Through their gifts to each other last Christmas our younger son and his mother conspired to invest our small garden plot with a new approach. A carpenter by trade, his gift was to build raised beds and trellises, start the seeds early indoors and do the heavy lifting.  Her gift was a set of grow lights and her knowledge from past experience. Together they agreed to tend the plot regularly.

The visible progress to date is a plethora of vegetables in various stages of growth toward harvest. Less apparent but longer lasting are the lessons this project is teaching. Certainly, there are the hours spent planning the plot and its contents; constructing the beds and selecting, ordering and planting the seeds. However, the more enduring lessons are the following.
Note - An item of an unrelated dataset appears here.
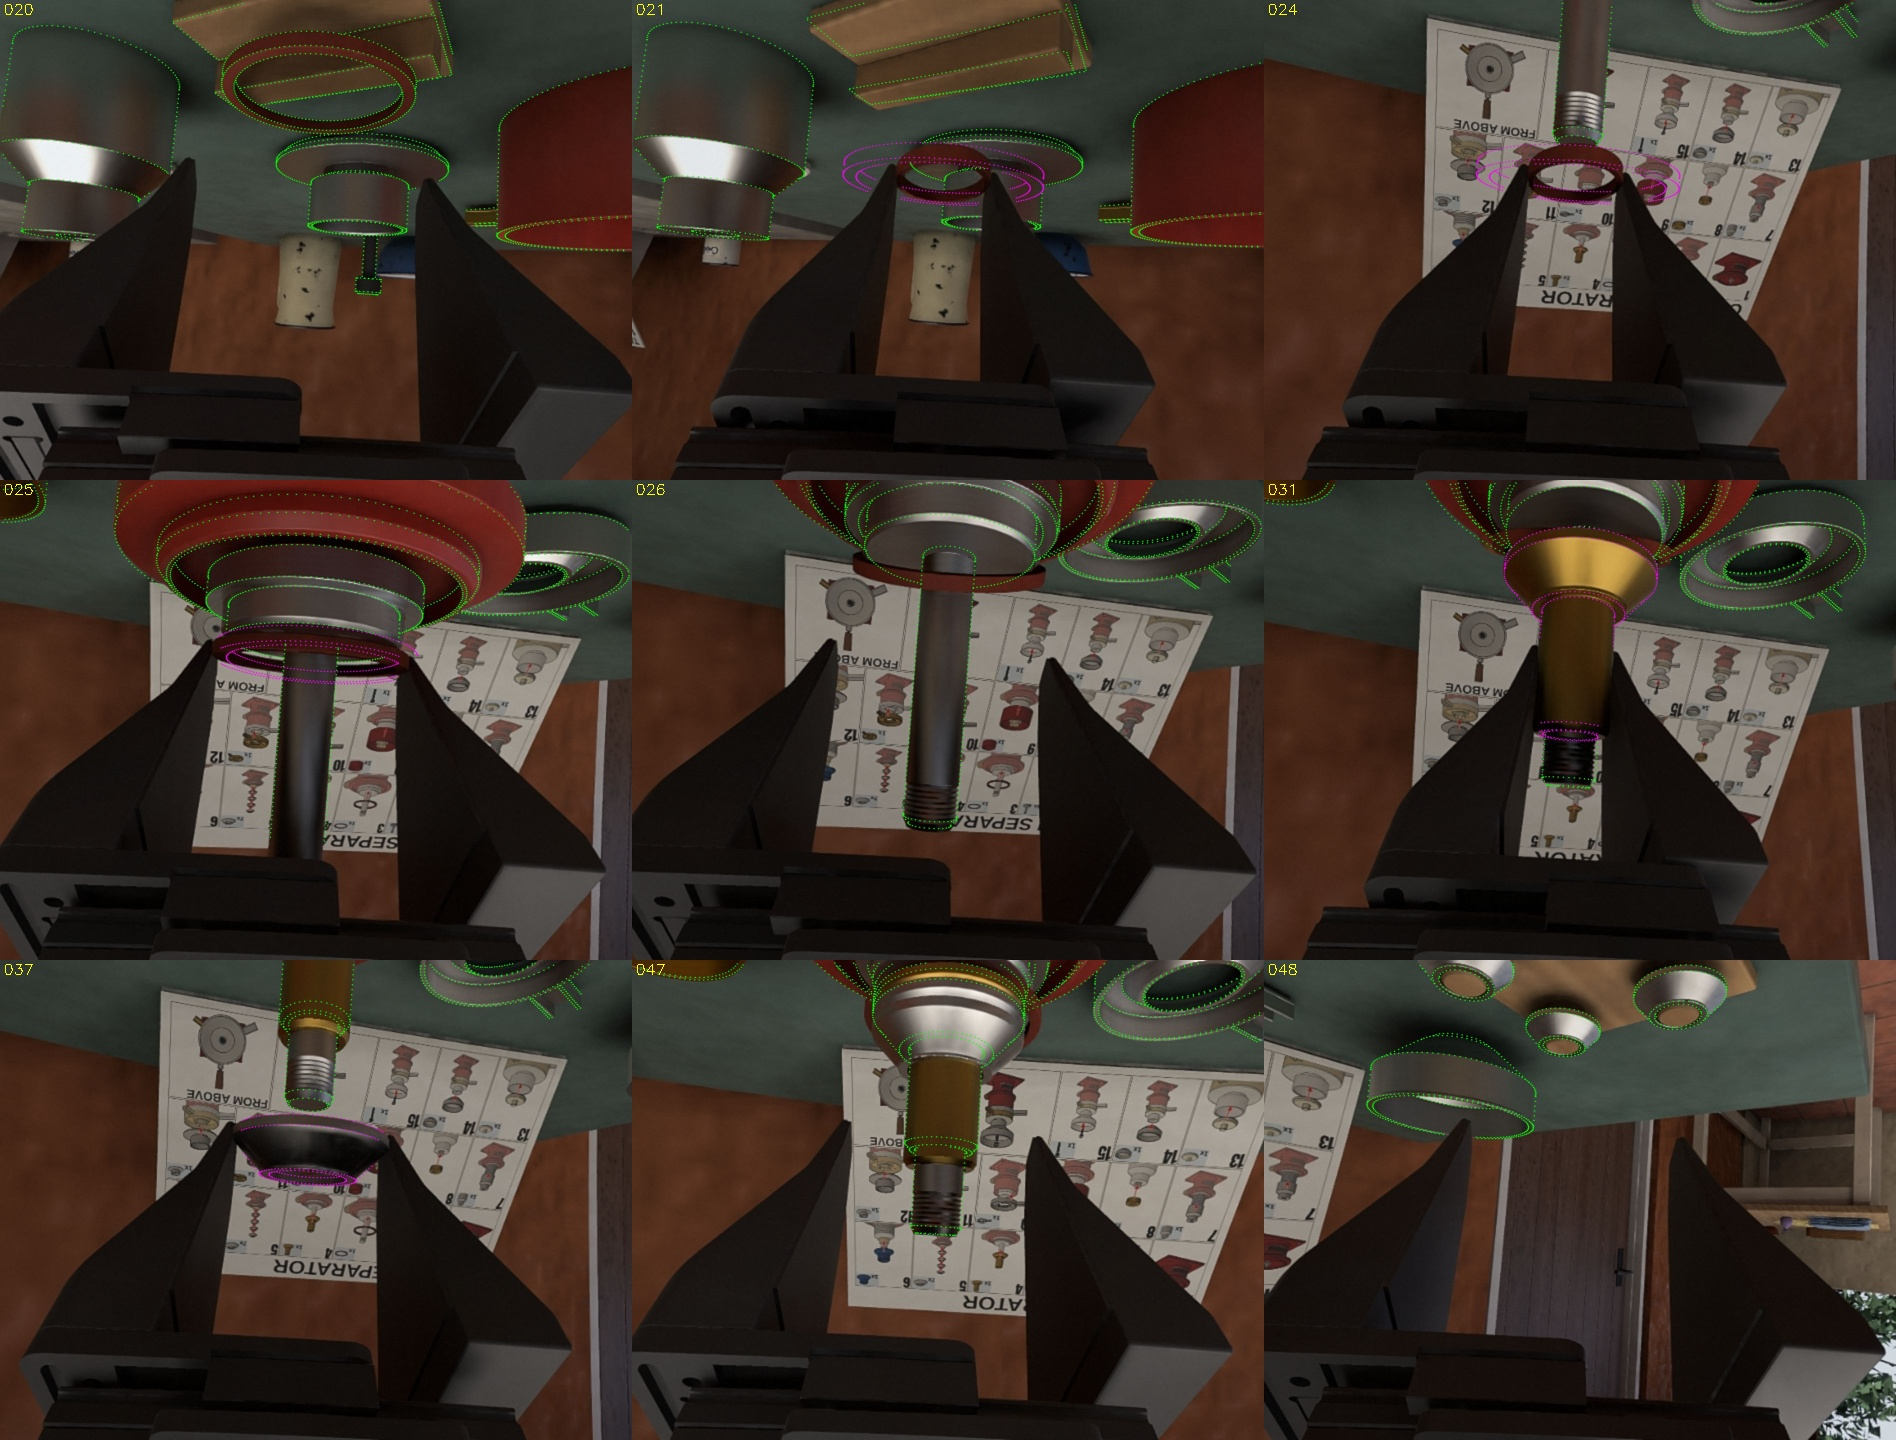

  • The cultivation of intention and follow through
  • The give and take of partnering in a journey
  • Accepting responsibility for the things we can control and letting go of those things we can’t (e.g. the weather, seeds that don’t germinate and taxes paid at night to four-legged visitors)
  • New awareness (e.g. natural allies like the tree swallows who swooped in daily to feast on grubs and beetles and a family of foxes who appeared as the voles began burrowing into the beds and moved on as the borrow mounds subsided).

Most bountiful to this spirit is to observe a son’s new found interest and a spouse’s maternal joy in a joint project with one of her offspring.